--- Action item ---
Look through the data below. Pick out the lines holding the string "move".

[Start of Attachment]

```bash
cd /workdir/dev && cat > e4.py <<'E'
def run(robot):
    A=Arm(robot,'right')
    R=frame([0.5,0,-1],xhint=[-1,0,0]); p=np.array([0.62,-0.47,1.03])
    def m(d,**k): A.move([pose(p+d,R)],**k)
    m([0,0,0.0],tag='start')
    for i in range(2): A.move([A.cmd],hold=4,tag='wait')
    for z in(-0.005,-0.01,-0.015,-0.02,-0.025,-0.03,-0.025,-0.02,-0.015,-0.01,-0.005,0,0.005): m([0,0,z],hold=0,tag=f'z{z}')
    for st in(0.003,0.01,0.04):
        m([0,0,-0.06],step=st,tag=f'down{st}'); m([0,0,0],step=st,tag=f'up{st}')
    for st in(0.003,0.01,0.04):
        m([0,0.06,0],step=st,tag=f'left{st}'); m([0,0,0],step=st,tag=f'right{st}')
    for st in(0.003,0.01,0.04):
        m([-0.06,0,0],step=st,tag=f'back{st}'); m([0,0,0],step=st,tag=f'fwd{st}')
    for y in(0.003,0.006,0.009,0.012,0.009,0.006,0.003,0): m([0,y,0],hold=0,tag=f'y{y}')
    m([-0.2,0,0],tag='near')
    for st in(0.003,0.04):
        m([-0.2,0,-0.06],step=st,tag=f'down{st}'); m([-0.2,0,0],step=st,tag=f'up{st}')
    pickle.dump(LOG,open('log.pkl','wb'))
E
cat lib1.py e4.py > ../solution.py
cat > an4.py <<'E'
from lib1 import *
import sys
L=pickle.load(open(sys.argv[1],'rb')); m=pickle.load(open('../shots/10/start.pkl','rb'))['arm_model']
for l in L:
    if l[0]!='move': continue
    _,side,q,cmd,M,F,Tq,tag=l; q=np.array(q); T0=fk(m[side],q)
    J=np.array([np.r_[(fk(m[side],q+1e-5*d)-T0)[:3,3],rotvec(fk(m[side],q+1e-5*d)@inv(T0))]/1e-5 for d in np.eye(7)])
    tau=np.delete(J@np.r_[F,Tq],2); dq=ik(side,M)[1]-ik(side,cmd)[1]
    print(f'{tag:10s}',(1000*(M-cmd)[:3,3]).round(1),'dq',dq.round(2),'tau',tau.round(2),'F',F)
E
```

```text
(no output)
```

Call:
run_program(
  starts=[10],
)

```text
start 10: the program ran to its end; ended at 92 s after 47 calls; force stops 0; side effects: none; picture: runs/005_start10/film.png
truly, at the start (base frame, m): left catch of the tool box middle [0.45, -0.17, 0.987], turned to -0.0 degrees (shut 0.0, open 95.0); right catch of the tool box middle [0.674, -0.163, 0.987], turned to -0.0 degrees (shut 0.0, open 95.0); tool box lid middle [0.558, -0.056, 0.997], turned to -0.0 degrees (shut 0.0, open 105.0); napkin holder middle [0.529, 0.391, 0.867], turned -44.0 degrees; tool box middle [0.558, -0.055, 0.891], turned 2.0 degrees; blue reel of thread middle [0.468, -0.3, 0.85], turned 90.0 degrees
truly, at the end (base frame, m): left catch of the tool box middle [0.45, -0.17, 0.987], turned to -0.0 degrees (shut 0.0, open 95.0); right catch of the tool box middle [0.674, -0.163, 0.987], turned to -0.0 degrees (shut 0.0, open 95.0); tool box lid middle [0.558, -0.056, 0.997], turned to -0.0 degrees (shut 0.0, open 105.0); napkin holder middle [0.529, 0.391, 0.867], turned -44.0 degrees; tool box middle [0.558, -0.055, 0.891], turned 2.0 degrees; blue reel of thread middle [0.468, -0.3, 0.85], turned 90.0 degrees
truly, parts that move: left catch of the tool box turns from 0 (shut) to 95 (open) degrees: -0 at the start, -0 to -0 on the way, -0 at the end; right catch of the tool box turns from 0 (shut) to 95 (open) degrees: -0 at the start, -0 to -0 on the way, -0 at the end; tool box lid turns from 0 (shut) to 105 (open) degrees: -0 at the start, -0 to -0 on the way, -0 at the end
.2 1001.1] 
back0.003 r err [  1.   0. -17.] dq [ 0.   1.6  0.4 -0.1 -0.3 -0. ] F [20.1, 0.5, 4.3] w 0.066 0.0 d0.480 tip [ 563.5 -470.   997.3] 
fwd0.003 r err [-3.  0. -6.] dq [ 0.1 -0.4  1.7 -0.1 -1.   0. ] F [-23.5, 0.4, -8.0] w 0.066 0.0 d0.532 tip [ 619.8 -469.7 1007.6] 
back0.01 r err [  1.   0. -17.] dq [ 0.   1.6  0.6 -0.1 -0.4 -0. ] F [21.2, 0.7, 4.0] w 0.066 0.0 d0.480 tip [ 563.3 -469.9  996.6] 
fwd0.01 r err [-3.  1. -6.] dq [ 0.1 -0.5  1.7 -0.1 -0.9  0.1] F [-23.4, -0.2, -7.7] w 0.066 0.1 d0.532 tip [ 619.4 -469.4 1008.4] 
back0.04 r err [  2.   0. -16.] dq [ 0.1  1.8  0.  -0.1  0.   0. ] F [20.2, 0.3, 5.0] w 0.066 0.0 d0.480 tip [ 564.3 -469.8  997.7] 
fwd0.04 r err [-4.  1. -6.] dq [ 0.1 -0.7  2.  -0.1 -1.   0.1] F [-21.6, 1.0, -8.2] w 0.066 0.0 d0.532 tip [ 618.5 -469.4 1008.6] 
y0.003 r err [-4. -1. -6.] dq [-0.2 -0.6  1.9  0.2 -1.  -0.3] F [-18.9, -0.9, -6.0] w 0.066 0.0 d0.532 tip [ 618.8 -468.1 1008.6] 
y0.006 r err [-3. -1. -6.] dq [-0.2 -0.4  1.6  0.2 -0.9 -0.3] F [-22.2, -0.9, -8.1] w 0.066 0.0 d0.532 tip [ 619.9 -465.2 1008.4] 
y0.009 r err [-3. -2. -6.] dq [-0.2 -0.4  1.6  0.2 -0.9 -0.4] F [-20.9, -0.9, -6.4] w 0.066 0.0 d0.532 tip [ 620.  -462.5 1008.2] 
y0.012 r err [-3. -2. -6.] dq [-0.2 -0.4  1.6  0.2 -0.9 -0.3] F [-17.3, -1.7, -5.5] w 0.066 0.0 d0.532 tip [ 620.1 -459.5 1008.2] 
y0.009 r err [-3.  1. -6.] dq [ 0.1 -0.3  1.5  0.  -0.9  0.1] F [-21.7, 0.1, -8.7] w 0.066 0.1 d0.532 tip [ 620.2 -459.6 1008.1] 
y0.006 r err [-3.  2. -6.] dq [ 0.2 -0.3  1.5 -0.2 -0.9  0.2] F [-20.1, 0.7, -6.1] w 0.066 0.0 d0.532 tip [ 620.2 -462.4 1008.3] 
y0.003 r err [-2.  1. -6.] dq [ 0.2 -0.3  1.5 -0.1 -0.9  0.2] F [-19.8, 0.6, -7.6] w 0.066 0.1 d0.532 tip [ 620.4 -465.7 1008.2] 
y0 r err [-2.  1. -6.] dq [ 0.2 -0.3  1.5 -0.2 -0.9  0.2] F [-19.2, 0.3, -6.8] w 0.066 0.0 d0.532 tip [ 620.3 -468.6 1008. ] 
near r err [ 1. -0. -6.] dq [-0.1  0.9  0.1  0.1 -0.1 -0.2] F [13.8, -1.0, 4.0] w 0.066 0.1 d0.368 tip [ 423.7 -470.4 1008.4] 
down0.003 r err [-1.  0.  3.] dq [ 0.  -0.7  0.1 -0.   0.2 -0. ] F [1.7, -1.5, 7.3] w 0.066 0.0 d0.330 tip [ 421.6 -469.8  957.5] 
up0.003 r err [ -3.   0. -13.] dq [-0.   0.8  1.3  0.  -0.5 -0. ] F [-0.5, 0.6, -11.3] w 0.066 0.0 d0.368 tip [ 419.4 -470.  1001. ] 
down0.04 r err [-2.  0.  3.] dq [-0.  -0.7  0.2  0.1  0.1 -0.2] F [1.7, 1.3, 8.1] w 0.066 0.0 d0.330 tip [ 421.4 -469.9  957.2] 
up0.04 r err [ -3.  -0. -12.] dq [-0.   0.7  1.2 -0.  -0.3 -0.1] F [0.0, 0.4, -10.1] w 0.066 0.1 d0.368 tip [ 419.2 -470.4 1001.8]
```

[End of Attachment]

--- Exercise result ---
    def m(d,**k): A.move([pose(p+d,R)],**k)
    for i in range(2): A.move([A.cmd],hold=4,tag='wait')
    if l[0]!='move': continue
truly, parts that move: left catch of the tool box turns from 0 (shut) to 95 (open) degrees: -0 at the start, -0 to -0 on the way, -0 at the end; right catch of the tool box turns from 0 (shut) to 95 (open) degrees: -0 at the start, -0 to -0 on the way, -0 at the end; tool box lid turns from 0 (shut) to 105 (open) degrees: -0 at the start, -0 to -0 on the way, -0 at the end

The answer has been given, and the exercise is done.